If you successfully repel the raiders it allows your Prosperity to continue to gradually build uninterrupted; if they successfully raid your city and sack improvements and disrupt your Domestic Markets trade this leads to a setback in local Prosperity that you will have to work to recover from.
You can reach optimal rates of prosperity, growth and science only by successfully protecting trade over long periods (just like the "Pax Romana" enabled gradual process of sustained development over hundreds of years). To make Prosperity of your cities something you strive to build and protect; reaching higher Prosperity levels for a city (like the Civ4 city Culture Levels of Developing->Legendary etc) should boost Domestic Economy demands there, and could also help research or generate trade points / FF Points.

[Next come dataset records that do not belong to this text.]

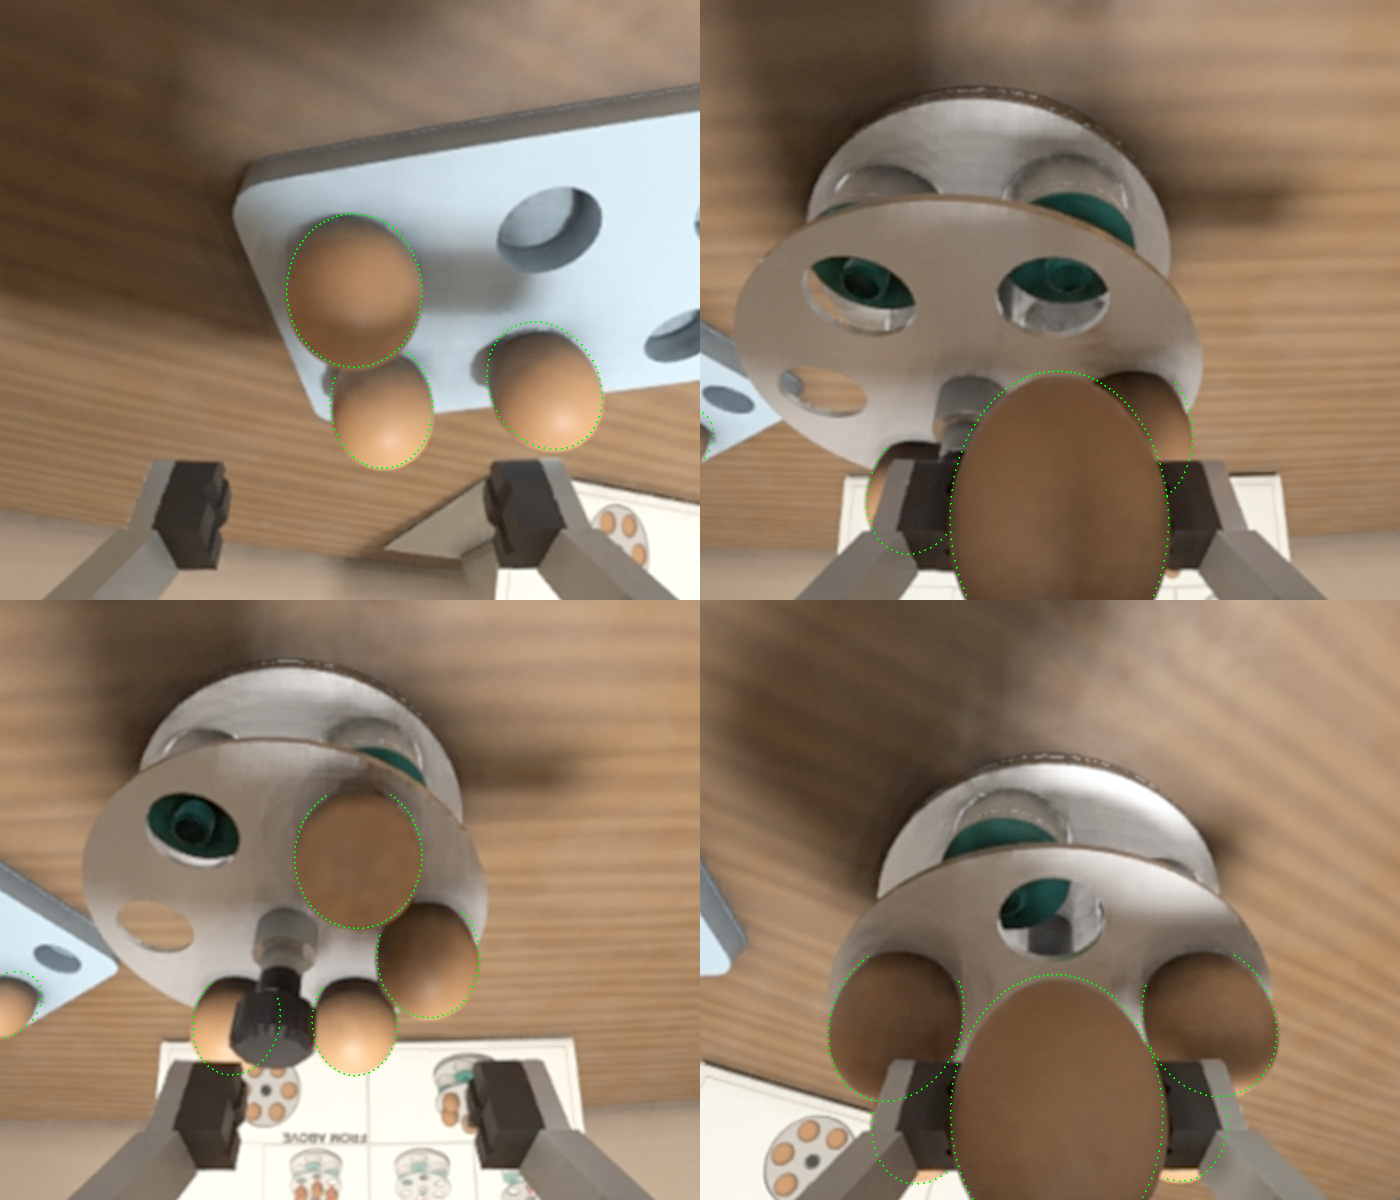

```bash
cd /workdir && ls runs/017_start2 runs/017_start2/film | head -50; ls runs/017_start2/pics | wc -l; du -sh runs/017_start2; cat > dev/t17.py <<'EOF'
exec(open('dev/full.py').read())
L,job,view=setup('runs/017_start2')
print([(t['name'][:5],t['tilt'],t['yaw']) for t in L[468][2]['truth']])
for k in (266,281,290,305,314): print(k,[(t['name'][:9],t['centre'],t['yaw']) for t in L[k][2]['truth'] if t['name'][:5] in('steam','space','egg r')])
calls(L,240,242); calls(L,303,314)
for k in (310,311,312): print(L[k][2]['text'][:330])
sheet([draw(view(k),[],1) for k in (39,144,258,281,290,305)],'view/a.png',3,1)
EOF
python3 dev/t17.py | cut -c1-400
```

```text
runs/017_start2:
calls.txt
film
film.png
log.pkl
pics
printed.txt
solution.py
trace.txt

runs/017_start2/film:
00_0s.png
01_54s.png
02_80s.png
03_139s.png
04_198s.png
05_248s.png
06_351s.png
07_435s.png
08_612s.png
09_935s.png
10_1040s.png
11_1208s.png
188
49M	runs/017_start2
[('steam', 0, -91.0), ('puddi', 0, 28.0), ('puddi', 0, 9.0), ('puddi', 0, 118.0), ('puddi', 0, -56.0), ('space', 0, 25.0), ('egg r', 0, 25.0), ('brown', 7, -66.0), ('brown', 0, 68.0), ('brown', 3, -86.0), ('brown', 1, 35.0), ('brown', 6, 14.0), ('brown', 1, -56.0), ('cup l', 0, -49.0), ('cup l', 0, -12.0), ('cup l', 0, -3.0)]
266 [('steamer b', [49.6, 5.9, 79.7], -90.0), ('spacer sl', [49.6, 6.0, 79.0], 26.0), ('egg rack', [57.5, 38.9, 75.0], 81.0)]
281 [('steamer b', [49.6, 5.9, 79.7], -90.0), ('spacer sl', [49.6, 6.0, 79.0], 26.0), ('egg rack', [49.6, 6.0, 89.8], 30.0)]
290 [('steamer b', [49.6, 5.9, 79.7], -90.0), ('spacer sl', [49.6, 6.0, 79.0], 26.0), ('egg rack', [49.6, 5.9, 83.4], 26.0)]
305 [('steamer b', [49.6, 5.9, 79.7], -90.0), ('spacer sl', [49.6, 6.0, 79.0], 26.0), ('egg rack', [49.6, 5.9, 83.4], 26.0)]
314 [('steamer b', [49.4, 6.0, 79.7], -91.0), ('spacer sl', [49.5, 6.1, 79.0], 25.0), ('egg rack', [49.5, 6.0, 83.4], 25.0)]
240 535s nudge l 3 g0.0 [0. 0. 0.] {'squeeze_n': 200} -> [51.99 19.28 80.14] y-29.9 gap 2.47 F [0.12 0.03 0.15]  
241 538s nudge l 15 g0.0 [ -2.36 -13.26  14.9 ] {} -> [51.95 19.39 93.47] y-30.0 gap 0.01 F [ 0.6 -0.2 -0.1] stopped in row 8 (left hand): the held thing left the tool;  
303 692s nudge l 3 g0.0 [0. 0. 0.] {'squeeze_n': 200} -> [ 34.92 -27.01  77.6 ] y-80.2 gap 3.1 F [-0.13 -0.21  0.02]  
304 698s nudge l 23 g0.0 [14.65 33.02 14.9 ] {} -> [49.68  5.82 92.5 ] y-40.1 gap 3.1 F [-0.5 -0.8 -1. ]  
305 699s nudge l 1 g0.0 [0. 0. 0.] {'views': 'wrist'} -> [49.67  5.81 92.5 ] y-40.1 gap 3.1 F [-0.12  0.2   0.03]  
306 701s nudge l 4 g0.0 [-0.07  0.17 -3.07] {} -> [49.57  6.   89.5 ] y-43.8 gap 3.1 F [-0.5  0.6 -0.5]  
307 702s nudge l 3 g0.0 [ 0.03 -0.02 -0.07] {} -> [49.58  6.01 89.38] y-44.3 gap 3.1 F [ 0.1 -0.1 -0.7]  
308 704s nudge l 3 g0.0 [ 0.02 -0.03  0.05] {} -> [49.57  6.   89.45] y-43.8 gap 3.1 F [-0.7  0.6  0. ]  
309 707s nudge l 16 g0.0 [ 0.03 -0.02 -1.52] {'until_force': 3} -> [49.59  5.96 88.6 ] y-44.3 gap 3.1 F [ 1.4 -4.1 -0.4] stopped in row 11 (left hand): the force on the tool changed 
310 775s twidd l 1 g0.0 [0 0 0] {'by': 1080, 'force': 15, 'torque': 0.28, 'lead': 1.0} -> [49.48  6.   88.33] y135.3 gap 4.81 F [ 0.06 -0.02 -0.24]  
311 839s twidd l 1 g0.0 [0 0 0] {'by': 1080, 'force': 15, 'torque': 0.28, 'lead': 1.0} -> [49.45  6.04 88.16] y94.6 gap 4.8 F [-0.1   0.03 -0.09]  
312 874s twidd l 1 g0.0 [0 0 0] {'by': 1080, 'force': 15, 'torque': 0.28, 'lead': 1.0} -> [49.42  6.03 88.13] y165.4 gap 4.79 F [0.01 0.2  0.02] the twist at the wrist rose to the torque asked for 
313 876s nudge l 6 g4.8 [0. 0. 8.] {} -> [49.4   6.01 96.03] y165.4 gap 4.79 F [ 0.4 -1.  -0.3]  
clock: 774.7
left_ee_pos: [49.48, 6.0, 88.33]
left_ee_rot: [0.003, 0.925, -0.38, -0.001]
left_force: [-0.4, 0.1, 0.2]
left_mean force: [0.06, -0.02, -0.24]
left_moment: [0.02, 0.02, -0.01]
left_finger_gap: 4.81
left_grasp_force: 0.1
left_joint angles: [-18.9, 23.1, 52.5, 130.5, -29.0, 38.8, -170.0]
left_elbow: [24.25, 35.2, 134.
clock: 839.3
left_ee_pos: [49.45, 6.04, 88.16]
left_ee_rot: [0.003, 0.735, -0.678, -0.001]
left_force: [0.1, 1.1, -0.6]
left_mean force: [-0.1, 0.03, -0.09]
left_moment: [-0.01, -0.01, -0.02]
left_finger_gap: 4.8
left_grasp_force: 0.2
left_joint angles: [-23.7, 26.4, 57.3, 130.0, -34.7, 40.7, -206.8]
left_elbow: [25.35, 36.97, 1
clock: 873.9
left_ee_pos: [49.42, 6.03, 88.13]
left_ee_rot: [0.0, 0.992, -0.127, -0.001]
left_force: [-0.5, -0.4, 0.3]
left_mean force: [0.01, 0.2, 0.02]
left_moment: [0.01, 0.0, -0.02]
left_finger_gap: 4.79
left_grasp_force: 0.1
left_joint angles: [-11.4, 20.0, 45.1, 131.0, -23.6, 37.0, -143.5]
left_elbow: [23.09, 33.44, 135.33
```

Prosperity is in M:C but doesn't seem to have a significant role ATM, and needs to be made something substantial yet distinct from Fealty. So having it be generated by successful Domestic Market management over a long time, and gradually attract raiders that could disrupt prosperity if not defeated; would be a really interesting system
A Liverpool-Manchester did copy that one to gain easy access to wagons. This is why the standard gauge is called Stevenson gauge (line was built by George Stevenson). However it didn't become the standard at all. At least not at first. England experienced what was to become known as the gauge war where the railroads disagreed on the gauge. Anything between 65 cm to 2,1 m was used and in the end a law was passed around 1890 to make Stevenson gauge a standard. The US made the same gauge a standard at around same time and changed gauge on 18000 km (or was it miles?) of track in 36 hours. Trains took twice as long to convert and the railroads had 3 days without trains.
This is getting off topic

ok I'm not going to join the debate about that or public baths

but its a good example of why XML-moddable flexibility is the way to go. There can be endless debates about what is thematic in various settings and time periods, but having a standard foundation of stable and flexibly moddable code is generally always the best to go so you can tailor the result to whatever your intention is.
Phew, that was a long post. Now I think I'll go have a bath. (Not in public though.